A tidbit from E.P. Evans’s Criminal Prosecution and the Capital Punishment of Animals(18-19).

“It is said that Bartholomew Chassenee, a distinguished French jurist of the sixteenth century . . . made his reputation at the bar  as counsel for some rats, which had been put on trial before the ecclesiastical court of Autun on the charge of having feloniously eaten up and wantonly destroyed the barley-crop of the province.”

The case called up all Chassenee’s legal skill: “He urged . . . that inasmuch as the defendants were dispersed over a large tract of country and dwelt in numerous village, a single summons was insufficient to notify them all; he succeeded, therefore, in obtaining a second citation, to be published from the pulpits of all the parishes inhabited by the said rats.” 
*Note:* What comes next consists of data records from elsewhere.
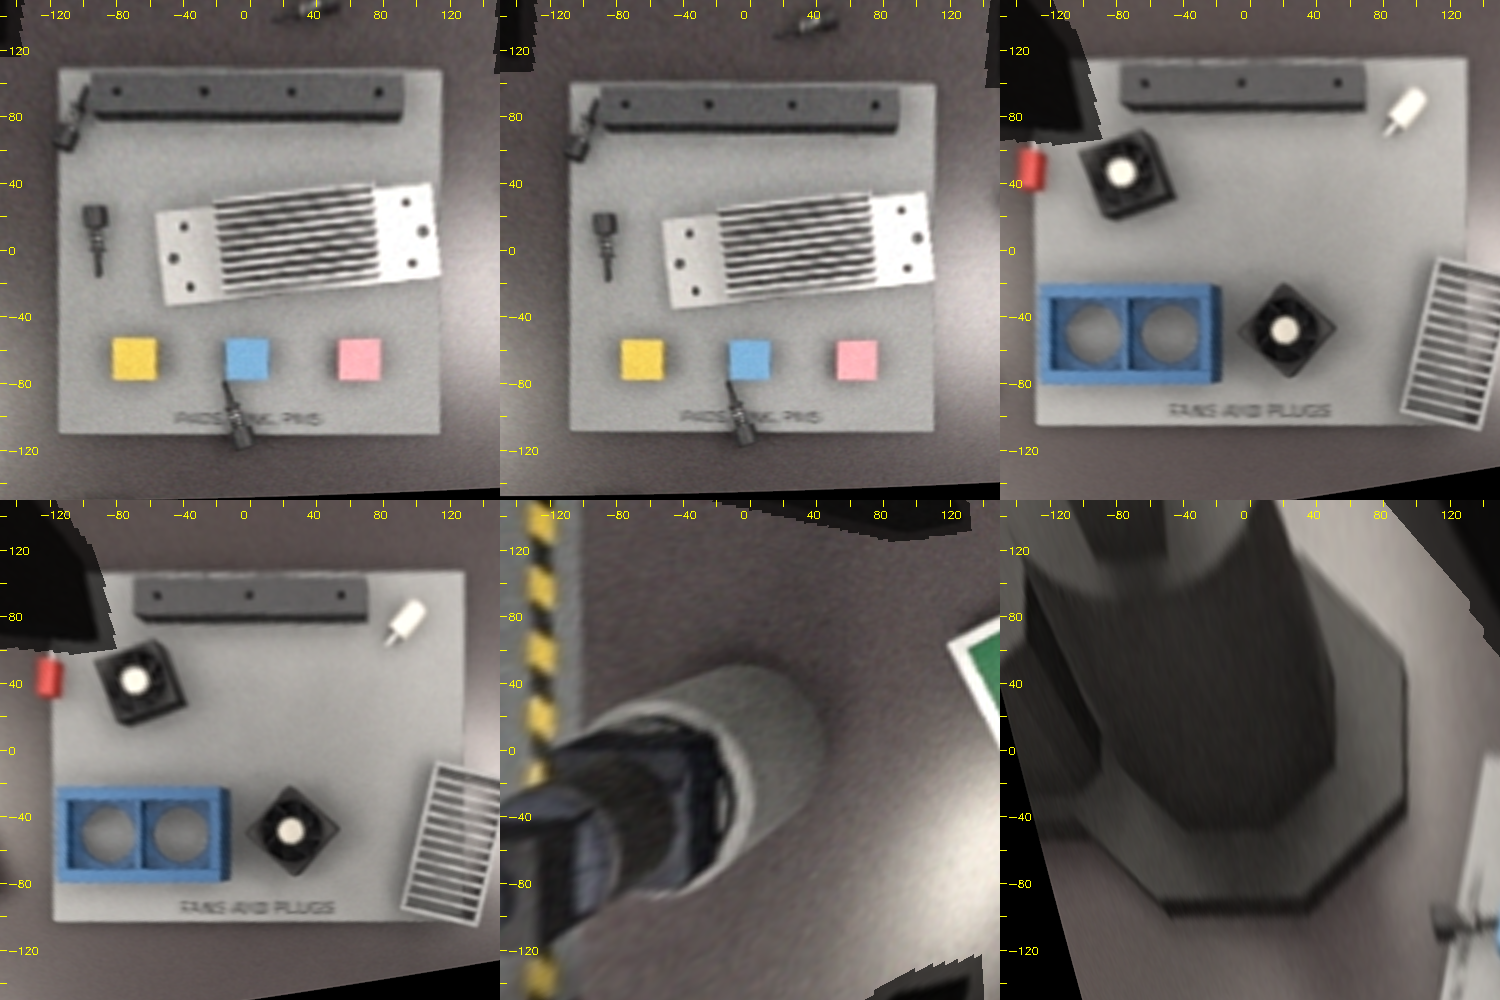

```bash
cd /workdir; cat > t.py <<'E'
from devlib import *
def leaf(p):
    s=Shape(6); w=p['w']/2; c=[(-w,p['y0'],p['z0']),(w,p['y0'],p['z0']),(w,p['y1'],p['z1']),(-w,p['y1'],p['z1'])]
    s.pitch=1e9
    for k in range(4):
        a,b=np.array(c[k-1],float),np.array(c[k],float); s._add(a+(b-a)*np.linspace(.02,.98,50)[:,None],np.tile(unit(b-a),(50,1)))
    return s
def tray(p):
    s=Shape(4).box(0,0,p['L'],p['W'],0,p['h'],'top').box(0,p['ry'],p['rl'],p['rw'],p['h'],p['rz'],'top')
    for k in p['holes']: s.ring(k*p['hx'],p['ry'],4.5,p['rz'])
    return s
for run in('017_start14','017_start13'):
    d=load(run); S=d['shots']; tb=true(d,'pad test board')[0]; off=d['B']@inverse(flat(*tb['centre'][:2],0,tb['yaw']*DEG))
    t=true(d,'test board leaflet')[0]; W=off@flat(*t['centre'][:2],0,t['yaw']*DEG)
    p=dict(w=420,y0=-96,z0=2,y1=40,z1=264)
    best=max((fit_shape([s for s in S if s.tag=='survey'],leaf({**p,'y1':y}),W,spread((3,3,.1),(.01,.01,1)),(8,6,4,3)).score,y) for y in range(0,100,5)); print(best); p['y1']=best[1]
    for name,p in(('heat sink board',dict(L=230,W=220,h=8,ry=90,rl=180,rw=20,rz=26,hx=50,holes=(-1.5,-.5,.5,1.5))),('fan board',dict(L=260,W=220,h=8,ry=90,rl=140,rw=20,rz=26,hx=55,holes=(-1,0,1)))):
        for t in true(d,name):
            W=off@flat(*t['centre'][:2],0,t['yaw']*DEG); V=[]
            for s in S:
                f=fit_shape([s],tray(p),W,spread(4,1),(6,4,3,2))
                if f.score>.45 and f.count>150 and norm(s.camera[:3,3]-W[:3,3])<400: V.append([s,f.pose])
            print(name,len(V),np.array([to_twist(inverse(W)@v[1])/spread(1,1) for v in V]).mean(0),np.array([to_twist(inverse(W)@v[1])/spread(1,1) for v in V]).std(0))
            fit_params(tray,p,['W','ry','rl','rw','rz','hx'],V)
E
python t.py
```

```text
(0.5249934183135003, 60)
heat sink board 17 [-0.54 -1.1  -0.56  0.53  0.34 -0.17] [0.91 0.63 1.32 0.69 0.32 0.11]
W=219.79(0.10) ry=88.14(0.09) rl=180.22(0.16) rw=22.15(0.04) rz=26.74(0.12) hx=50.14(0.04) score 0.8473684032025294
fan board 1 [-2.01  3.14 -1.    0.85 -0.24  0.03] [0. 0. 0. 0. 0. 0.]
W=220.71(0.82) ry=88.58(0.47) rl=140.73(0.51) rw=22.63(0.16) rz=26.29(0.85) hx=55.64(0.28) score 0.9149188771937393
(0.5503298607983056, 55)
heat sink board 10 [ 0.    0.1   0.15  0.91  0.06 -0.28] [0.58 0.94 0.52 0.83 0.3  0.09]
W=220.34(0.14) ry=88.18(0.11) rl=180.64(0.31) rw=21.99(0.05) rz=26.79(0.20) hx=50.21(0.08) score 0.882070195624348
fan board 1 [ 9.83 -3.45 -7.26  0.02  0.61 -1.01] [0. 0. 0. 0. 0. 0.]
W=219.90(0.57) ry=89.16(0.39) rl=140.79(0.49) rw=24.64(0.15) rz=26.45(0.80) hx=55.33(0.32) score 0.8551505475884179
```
When the rats still failed to show, “he excused the default or non-appearance of his clients on the ground of the length and difficulty of the journey and the serious perils which attended it, owing to the unwearied vigilance of their mortal enemies, the cats.” He argued at length that a person can appeal and refuse to obey a summons if he cannot appear in court in safety.

The case came into play later when the Parliament of Provence summoned Waldenses to court to answer charges of heresy. Chassenee argued that “even animals should not be adjudged and sentenced without having a proper person appointed to plead their cause.” 

He turned his experience to good account with the 1531 publication of a book De excommunicatione animalium insectorum.